After the Restoration people soon reverted. On Christmas day 1662 Pepys records that he went to a Christmas service in the chapel at Whitehall Palace:

Methought he (Bishop Morley) made but a poor sermon, but long, and reprehending the common jollity of the Court for the true joy that shall and ought to be on these days. Particularized concerning their excess in playes and gaming...Upon which it was worth observing how far they are come from taking the reprehensions of a bishop seriously, that they all laugh in the chapel when he reflected on their ill actions and courses. He did much press us to joy in these publick days of joy, and to hospitality. But one that stood by whispered in my eare that the Bishop do not spend one groate to the poor himself.

6 comments:

Sue Bursztynski said...

Bah, humbug, eh? The Puritans were right, Christmas celebrations WERE pagan, but there are reasons. When Christianity was new, the leaders of the Church found it easier to get converts if they could persuade them they didn't have to change too much. Without that, Christianity might have remained a small Middle Eastern sect. This never occurred to the likes of Cromwell, did it?
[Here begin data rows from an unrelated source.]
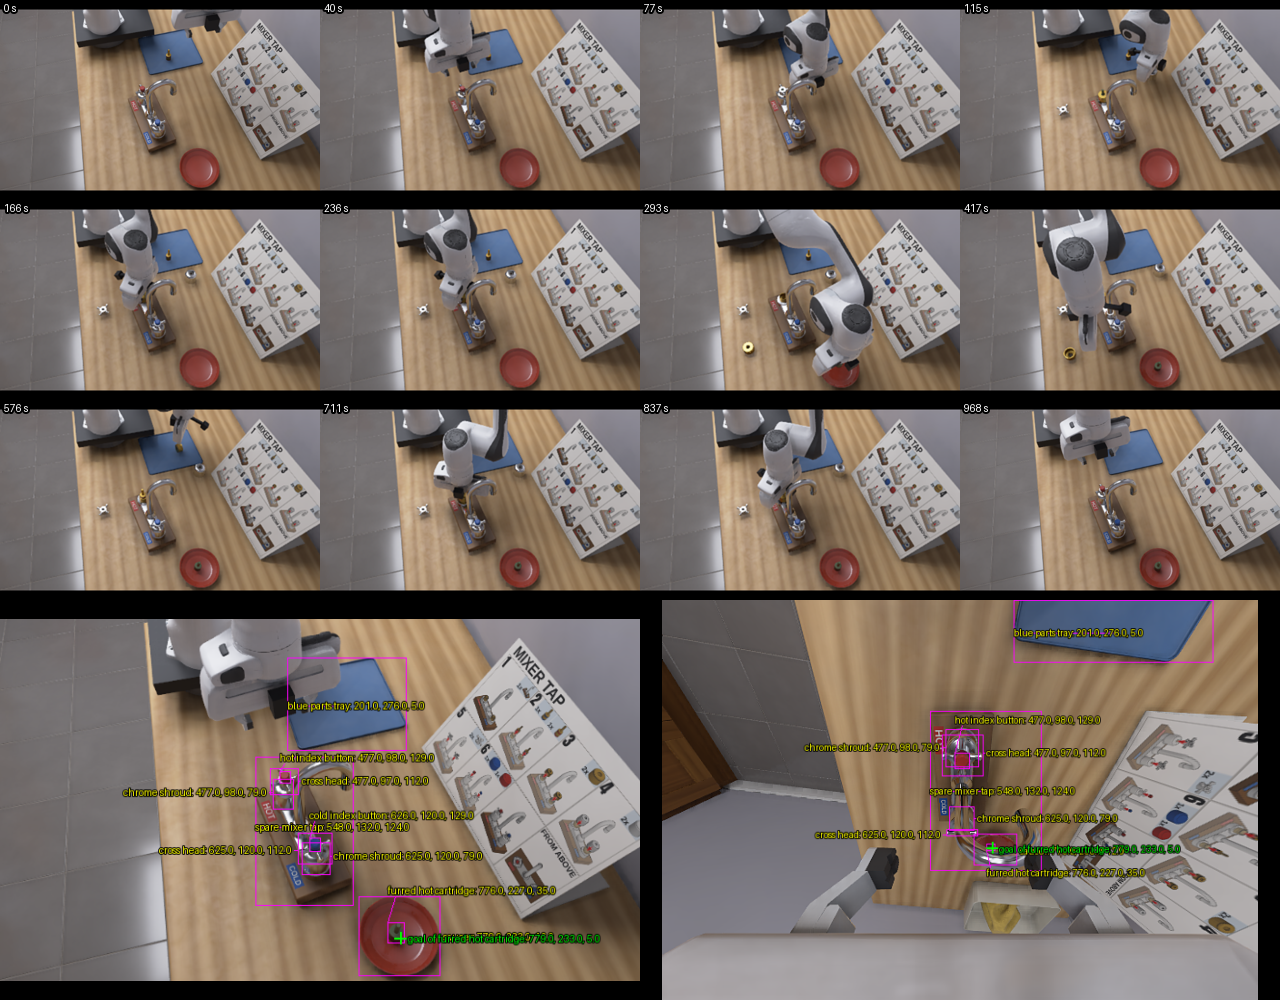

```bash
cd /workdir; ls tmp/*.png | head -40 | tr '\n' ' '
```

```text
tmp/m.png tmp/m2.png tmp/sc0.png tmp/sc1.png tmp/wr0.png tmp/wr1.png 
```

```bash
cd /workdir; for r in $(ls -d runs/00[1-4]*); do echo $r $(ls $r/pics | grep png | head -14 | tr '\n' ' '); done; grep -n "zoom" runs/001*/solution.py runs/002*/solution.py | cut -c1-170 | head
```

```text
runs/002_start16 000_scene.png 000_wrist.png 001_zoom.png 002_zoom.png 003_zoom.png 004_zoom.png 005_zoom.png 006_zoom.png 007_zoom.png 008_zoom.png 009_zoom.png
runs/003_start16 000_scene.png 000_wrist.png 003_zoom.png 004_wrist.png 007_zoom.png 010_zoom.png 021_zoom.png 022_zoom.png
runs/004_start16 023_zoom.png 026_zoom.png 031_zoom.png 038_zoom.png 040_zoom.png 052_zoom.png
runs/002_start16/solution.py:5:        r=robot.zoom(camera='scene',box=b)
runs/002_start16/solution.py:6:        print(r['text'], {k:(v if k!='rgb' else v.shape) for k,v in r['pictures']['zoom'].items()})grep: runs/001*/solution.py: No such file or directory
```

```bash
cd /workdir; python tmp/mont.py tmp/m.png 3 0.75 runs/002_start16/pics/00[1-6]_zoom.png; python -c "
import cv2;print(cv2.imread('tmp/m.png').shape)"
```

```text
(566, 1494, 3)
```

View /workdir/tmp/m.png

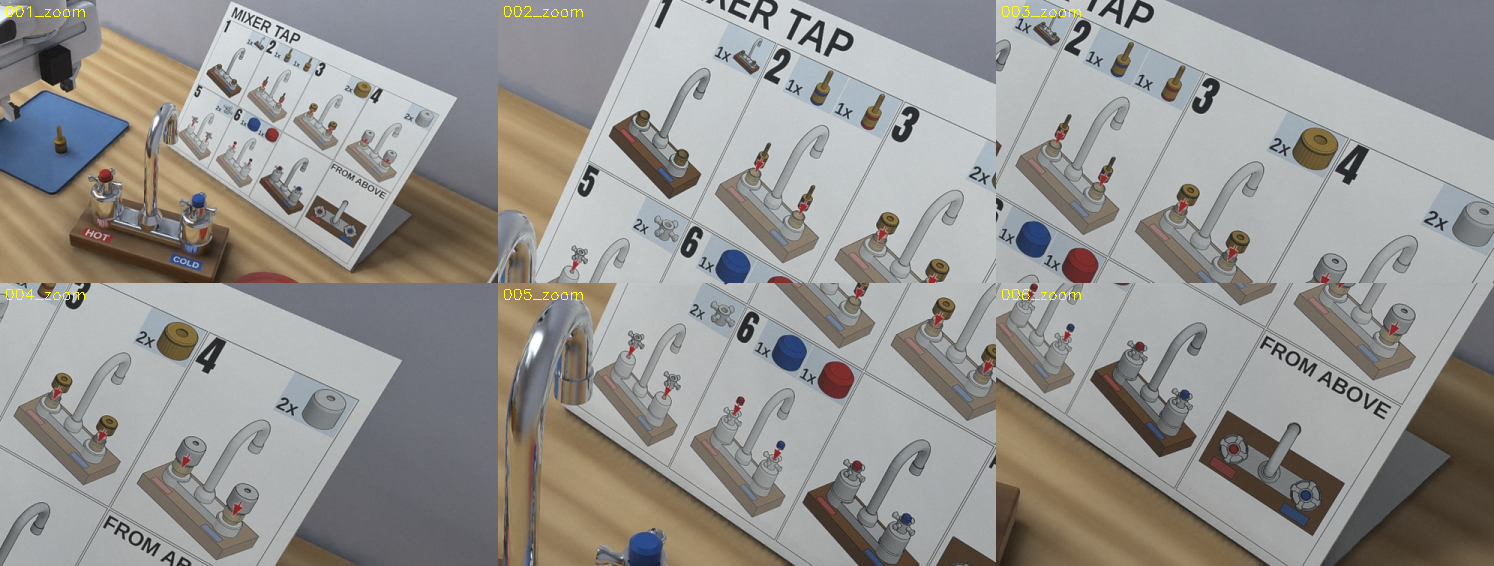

Have a great festive season, hopefully away from the fun police.

Miranda Miller said...

Absolutely, Sue. I wonder if Christmas would have disappeared in this country if the Puritans had stayed in power. I love the way people always do defy the authorities - in Saudi Arabia foreigners used to go to illegal masses and christenings.

Sally Prue said...

Sir Morgan Mumchance of much Monkery in the county of Mad Mopery?

Isn't that from Blackadder?

Miranda Miller said...

Blackadder would make a brilliant Lord of Misrule, wouldn't he?

Leslie Wilson said...

I hate mince pies myself and am a Quaker and they didn't use to celebrate Christmas: luckily, things have changed. But I also hate the commercialisation of the whole thing and Christmas bling. I'd like to send Cromwells police to the shops who start Christmas displays in August! Great blog, Miranda.

Miranda Miller said...

Thanks, Leslie, and Happy New Year to everybody. Perhaps we should dress up and go round the shops next autumn?